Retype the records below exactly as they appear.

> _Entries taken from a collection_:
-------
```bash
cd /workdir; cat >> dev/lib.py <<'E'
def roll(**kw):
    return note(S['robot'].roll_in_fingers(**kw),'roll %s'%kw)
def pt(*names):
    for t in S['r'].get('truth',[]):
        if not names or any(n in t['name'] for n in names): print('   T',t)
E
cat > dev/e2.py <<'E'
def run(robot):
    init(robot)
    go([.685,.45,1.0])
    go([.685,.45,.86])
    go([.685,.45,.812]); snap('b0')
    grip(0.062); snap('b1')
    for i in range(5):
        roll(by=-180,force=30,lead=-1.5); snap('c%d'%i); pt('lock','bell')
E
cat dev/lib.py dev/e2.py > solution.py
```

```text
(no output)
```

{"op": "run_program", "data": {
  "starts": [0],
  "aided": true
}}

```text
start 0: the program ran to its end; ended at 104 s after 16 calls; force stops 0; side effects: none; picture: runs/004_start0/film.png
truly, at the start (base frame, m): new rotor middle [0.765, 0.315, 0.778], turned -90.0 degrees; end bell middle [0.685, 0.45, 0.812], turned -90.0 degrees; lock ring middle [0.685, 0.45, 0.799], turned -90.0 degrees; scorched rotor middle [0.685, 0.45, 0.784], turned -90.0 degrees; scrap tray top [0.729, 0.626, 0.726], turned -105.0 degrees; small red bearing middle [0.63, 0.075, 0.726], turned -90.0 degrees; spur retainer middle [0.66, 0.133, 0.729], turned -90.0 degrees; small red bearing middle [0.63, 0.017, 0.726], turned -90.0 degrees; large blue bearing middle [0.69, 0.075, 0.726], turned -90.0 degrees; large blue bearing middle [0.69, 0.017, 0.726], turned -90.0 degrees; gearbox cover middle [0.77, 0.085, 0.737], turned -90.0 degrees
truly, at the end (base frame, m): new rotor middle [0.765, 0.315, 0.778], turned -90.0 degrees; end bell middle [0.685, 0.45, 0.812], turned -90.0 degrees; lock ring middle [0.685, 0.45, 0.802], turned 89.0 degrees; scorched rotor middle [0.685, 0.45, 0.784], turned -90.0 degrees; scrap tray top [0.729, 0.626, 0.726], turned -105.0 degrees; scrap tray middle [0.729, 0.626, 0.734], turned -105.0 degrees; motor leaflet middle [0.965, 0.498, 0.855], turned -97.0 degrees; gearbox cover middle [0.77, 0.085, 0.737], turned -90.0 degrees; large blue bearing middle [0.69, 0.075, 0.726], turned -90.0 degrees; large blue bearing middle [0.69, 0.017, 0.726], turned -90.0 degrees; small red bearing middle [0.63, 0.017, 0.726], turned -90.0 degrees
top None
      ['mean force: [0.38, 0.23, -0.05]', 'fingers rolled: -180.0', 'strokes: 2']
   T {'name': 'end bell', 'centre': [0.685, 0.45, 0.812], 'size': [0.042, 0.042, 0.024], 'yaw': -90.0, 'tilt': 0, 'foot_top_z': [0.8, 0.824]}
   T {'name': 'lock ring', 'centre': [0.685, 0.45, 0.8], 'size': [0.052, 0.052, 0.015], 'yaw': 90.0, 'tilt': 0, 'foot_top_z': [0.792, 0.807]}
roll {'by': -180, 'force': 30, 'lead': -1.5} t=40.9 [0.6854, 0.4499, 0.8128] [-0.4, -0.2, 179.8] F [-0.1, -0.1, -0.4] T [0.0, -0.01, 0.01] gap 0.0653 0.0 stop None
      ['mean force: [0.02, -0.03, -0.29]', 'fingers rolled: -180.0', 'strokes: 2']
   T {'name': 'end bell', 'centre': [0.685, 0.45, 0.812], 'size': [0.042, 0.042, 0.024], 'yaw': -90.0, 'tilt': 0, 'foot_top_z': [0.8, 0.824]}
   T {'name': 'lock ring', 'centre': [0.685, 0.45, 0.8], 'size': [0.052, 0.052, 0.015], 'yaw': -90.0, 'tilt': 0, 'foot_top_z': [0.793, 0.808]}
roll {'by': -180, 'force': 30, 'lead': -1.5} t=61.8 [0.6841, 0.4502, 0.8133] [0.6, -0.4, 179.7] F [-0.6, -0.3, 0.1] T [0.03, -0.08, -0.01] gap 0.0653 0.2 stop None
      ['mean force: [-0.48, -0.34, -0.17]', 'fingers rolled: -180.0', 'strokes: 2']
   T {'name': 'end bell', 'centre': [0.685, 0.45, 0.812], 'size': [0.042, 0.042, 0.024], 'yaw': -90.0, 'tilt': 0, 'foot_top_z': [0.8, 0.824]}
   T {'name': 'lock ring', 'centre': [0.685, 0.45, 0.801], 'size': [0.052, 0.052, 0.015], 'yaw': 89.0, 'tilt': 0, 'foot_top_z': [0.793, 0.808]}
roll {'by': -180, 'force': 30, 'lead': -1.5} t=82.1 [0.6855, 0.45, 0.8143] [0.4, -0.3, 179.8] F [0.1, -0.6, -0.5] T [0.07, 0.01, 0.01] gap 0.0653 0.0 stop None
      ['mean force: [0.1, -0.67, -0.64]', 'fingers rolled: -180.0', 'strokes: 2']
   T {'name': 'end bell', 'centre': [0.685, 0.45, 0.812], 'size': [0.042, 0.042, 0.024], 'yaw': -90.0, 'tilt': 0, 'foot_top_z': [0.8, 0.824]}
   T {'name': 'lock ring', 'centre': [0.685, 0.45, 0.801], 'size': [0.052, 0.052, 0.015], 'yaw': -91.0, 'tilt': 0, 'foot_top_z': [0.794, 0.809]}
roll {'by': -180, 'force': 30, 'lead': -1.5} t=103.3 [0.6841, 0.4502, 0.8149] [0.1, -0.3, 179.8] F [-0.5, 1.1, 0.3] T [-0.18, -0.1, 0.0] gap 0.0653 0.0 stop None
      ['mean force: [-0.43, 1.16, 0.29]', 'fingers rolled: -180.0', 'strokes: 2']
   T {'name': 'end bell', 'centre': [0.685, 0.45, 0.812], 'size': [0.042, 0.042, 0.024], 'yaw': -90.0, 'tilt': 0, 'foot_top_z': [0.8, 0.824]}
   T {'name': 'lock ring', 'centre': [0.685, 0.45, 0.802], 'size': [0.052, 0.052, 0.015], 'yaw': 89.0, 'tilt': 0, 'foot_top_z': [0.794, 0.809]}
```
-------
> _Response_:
```bash
cd /workdir; cat >> dev/lib.py <<'E'
def roll(**kw):
    return note(S['robot'].roll_in_fingers(**kw),'roll %s'%kw)
def pt(*names):
    for t in S['r'].get('truth',[]):
        if not names or any(n in t['name'] for n in names): print('   T',t)
E
cat > dev/e2.py <<'E'
def run(robot):
    init(robot)
    go([.685,.45,1.0])
    go([.685,.45,.86])
    go([.685,.45,.812]); snap('b0')
    grip(0.062); snap('b1')
    for i in range(5):
        roll(by=-180,force=30,lead=-1.5); snap('c%d'%i); pt('lock','bell')
E
cat dev/lib.py dev/e2.py > solution.py
```

```text
(no output)
```

{"op": "run_program", "data": {
  "starts": [0],
  "aided": true
}}

```text
start 0: the program ran to its end; ended at 104 s after 16 calls; force stops 0; side effects: none; picture: runs/004_start0/film.png
truly, at the start (base frame, m): new rotor middle [0.765, 0.315, 0.778], turned -90.0 degrees; end bell middle [0.685, 0.45, 0.812], turned -90.0 degrees; lock ring middle [0.685, 0.45, 0.799], turned -90.0 degrees; scorched rotor middle [0.685, 0.45, 0.784], turned -90.0 degrees; scrap tray top [0.729, 0.626, 0.726], turned -105.0 degrees; small red bearing middle [0.63, 0.075, 0.726], turned -90.0 degrees; spur retainer middle [0.66, 0.133, 0.729], turned -90.0 degrees; small red bearing middle [0.63, 0.017, 0.726], turned -90.0 degrees; large blue bearing middle [0.69, 0.075, 0.726], turned -90.0 degrees; large blue bearing middle [0.69, 0.017, 0.726], turned -90.0 degrees; gearbox cover middle [0.77, 0.085, 0.737], turned -90.0 degrees
truly, at the end (base frame, m): new rotor middle [0.765, 0.315, 0.778], turned -90.0 degrees; end bell middle [0.685, 0.45, 0.812], turned -90.0 degrees; lock ring middle [0.685, 0.45, 0.802], turned 89.0 degrees; scorched rotor middle [0.685, 0.45, 0.784], turned -90.0 degrees; scrap tray top [0.729, 0.626, 0.726], turned -105.0 degrees; scrap tray middle [0.729, 0.626, 0.734], turned -105.0 degrees; motor leaflet middle [0.965, 0.498, 0.855], turned -97.0 degrees; gearbox cover middle [0.77, 0.085, 0.737], turned -90.0 degrees; large blue bearing middle [0.69, 0.075, 0.726], turned -90.0 degrees; large blue bearing middle [0.69, 0.017, 0.726], turned -90.0 degrees; small red bearing middle [0.63, 0.017, 0.726], turned -90.0 degrees
top None
      ['mean force: [0.38, 0.23, -0.05]', 'fingers rolled: -180.0', 'strokes: 2']
   T {'name': 'end bell', 'centre': [0.685, 0.45, 0.812], 'size': [0.042, 0.042, 0.024], 'yaw': -90.0, 'tilt': 0, 'foot_top_z': [0.8, 0.824]}
   T {'name': 'lock ring', 'centre': [0.685, 0.45, 0.8], 'size': [0.052, 0.052, 0.015], 'yaw': 90.0, 'tilt': 0, 'foot_top_z': [0.792, 0.807]}
roll {'by': -180, 'force': 30, 'lead': -1.5} t=40.9 [0.6854, 0.4499, 0.8128] [-0.4, -0.2, 179.8] F [-0.1, -0.1, -0.4] T [0.0, -0.01, 0.01] gap 0.0653 0.0 stop None
      ['mean force: [0.02, -0.03, -0.29]', 'fingers rolled: -180.0', 'strokes: 2']
   T {'name': 'end bell', 'centre': [0.685, 0.45, 0.812], 'size': [0.042, 0.042, 0.024], 'yaw': -90.0, 'tilt': 0, 'foot_top_z': [0.8, 0.824]}
   T {'name': 'lock ring', 'centre': [0.685, 0.45, 0.8], 'size': [0.052, 0.052, 0.015], 'yaw': -90.0, 'tilt': 0, 'foot_top_z': [0.793, 0.808]}
roll {'by': -180, 'force': 30, 'lead': -1.5} t=61.8 [0.6841, 0.4502, 0.8133] [0.6, -0.4, 179.7] F [-0.6, -0.3, 0.1] T [0.03, -0.08, -0.01] gap 0.0653 0.2 stop None
      ['mean force: [-0.48, -0.34, -0.17]', 'fingers rolled: -180.0', 'strokes: 2']
   T {'name': 'end bell', 'centre': [0.685, 0.45, 0.812], 'size': [0.042, 0.042, 0.024], 'yaw': -90.0, 'tilt': 0, 'foot_top_z': [0.8, 0.824]}
   T {'name': 'lock ring', 'centre': [0.685, 0.45, 0.801], 'size': [0.052, 0.052, 0.015], 'yaw': 89.0, 'tilt': 0, 'foot_top_z': [0.793, 0.808]}
roll {'by': -180, 'force': 30, 'lead': -1.5} t=82.1 [0.6855, 0.45, 0.8143] [0.4, -0.3, 179.8] F [0.1, -0.6, -0.5] T [0.07, 0.01, 0.01] gap 0.0653 0.0 stop None
      ['mean force: [0.1, -0.67, -0.64]', 'fingers rolled: -180.0', 'strokes: 2']
   T {'name': 'end bell', 'centre': [0.685, 0.45, 0.812], 'size': [0.042, 0.042, 0.024], 'yaw': -90.0, 'tilt': 0, 'foot_top_z': [0.8, 0.824]}
   T {'name': 'lock ring', 'centre': [0.685, 0.45, 0.801], 'size': [0.052, 0.052, 0.015], 'yaw': -91.0, 'tilt': 0, 'foot_top_z': [0.794, 0.809]}
roll {'by': -180, 'force': 30, 'lead': -1.5} t=103.3 [0.6841, 0.4502, 0.8149] [0.1, -0.3, 179.8] F [-0.5, 1.1, 0.3] T [-0.18, -0.1, 0.0] gap 0.0653 0.0 stop None
      ['mean force: [-0.43, 1.16, 0.29]', 'fingers rolled: -180.0', 'strokes: 2']
   T {'name': 'end bell', 'centre': [0.685, 0.45, 0.812], 'size': [0.042, 0.042, 0.024], 'yaw': -90.0, 'tilt': 0, 'foot_top_z': [0.8, 0.824]}
   T {'name': 'lock ring', 'centre': [0.685, 0.45, 0.802], 'size': [0.052, 0.052, 0.015], 'yaw': 89.0, 'tilt': 0, 'foot_top_z': [0.794, 0.809]}
```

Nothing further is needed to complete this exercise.